The advance of the Ottomans from the East finally raised the pressure on Europe to define itself. The Ottomans counted as heathens. They could not be beaten in war, they pushed back the frontiers of Christendom, and from the European perspective they reduced Christendom to Europe. Militarily, it seemed, European states had to stand together in order to get rid of the Turkish threat, as it was then called. To this extent it is no surprise if concepts like "house” and "fatherland” appeared as a way of defining Europe in the context of the "Turkish danger”. As Christendom and the European continent had become almost the same thing – the symbol for this was the fall of Constantinople in 1453 – the understanding established itself of Europe as a Christian commonwealth. By this was meant the community of Christian European states. The continent of Europe was interpreted as the geographical body of this Christian commonwealth, protected by God. Behind this there stands a completely essentialist idea of identity. This idea of identity was born by a literate population which was not even small, which was highly interconnected right across Europe, and which represented a kind of European "demos”.

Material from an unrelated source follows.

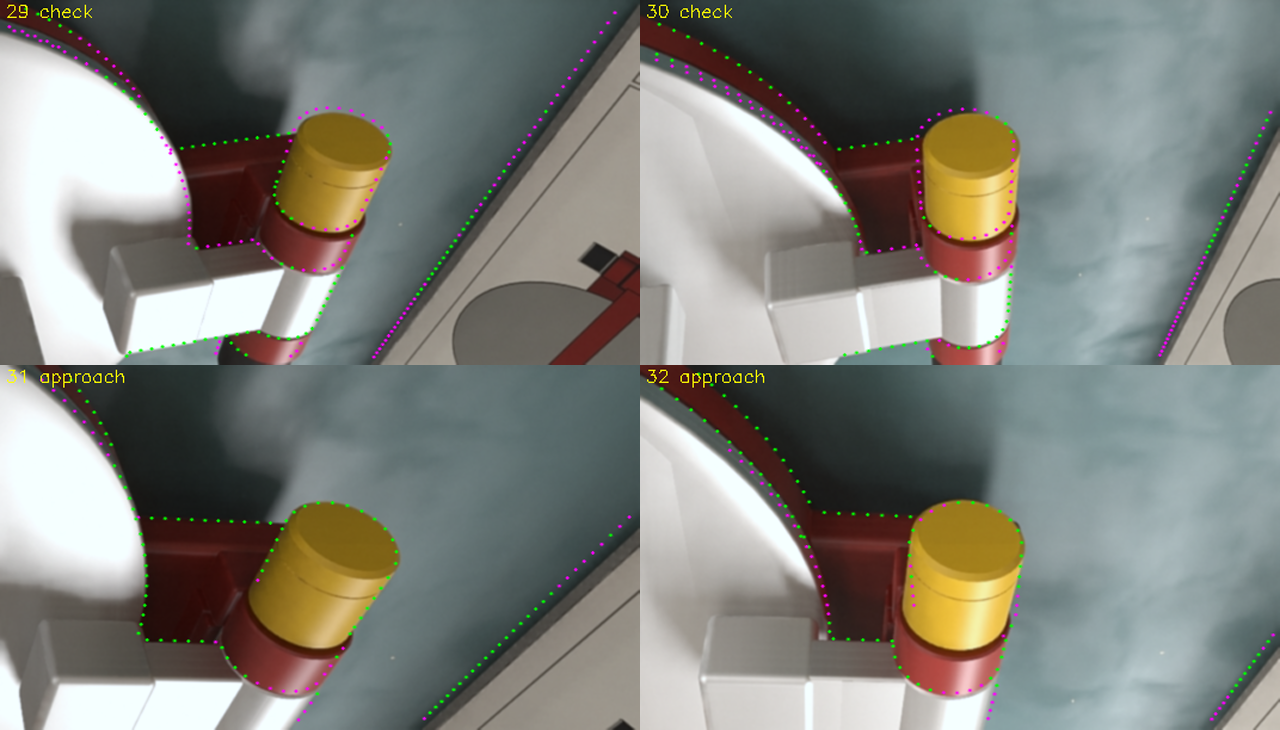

It consisted of the intermarried ruling dynasties of Europe, such as the House of Austria (the Habsburgs), the Valois and Bourbons in France or the Medici in Italy. Among many other larger and smaller princely families one could mention the Stuarts, the House of Orange, the Vasa and the Wettins. "Tacked on” to this were numerous other bonds of relationship, noble and non-noble groups and those who stood in clientilist relationships with these dynasties (systems of patronage, court societies, holders of office, people with economic commissions from them like artists, scholars, artisans, religious orders and the church). These were social groups who had education and knowledge and who had political, economic, social, cultural and religious (ecclesiastical) power, or who fought one another for it, or else who, through interconnectedness within the context of systems of clientilism, patronage, commission or blood relationship, stood in relative closeness to the source of power.

Both Protestants and Catholics used the self-definition of Europe as a Christian commonwealth in a world full of heathens and infidels in the sixteenth century, the era of the so-called schism. It survived the Thirty Years' War and could be found in European peace treaties until well into the eighteenth century. The Holy Alliance, initiated by the Russian Tsar, i.e. an Orthodox Christian, at the Congress of Vienna in 1815 (the alliance was initially concluded between Catholic Austria, Orthodox Russia and Protestant Prussia against France, but was later enlarged to include France) modernised the concept of Europe's identity as a Christian commonwealth for one last time.